Thursday, February 23, 2012

Purpose, Direction, & Perpetual Hope

What we can or cannot do,
what we consider possible or impossible,
is rarely a function of our true capability.
It is more likely a function of our
beliefs about who we are.  ~Tony Robbins
Why do we do anything?  Why do we participate in activities?  Whether work, or play, there is a reason behind everything we do.

An actor might ask:  "What's my motivation?"
An opportunist might ask:  "What's in it for me?"
An intellectual might ask:  "What can I learn from this?"

Whatever your motivation behind what you do, money, fame, self-satisfaction, or even self-preservation, you do have a "Why".

To discover your purpose, you have to see where you are, where you want to go, and discover the vehicle of perpetual hope to get you there...

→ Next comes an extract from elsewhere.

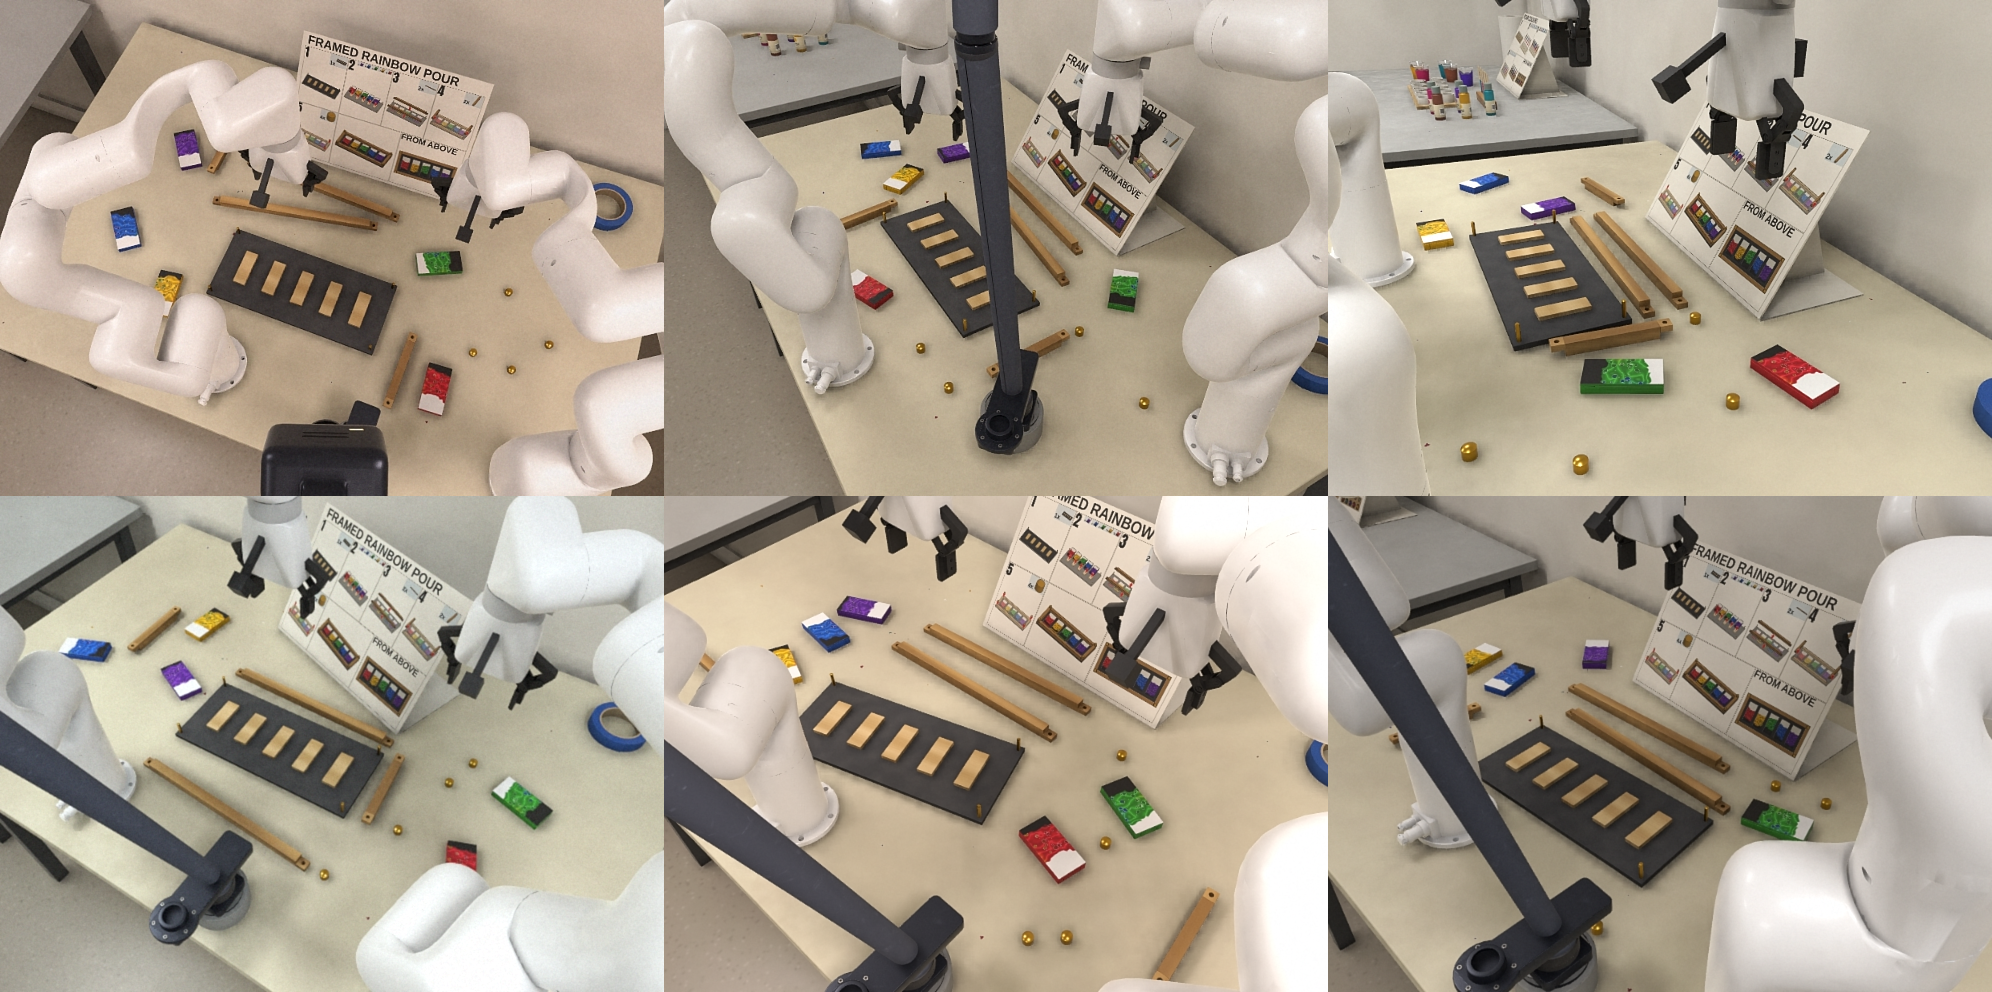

I've been told (and with good reason) that I am obsessed with flight.  It was true for a long time.  As a young girl, my "Why" was escape; I was constantly dreaming up ways to get away from my abusive parents, and flying seemed as good a way as any!  There was a deeper meaning, however, behind flight being my escape vehicle.

If I simply "ran away" I knew I would be caught.  I used to think about it; I ran away hundreds of times in my mind, but each time I wasn't far from home before being caught.  Why would a little kid be off on her own?  I knew I would stick out like a... well... like a runaway!  Every dream of escape in that manner just ended with failure... it was hopeless.  When I was about seven, I figured it out; I finally knew how I could get away, and be out-of-reach of authority!  It was simple; I had only to fly!

I had to create the perfect conditions for flight; in other words, I was responsible to make it happen.  My theory was simple enough:  All I needed was a simple playground swing; I would swing as high as I could, and then, during that flicker of time when the swing stops moving forward, but had yet to drop back down, if I believed hard enough, I could just let go... and fly!  If I tried one day, and it didn't work, it wasn't that it couldn't be done, it was that I hadn't done it right, and I simply had to try again... and again... and again.  My mind created a way to have perpetual hope, and it was in that way that I survived my childhood.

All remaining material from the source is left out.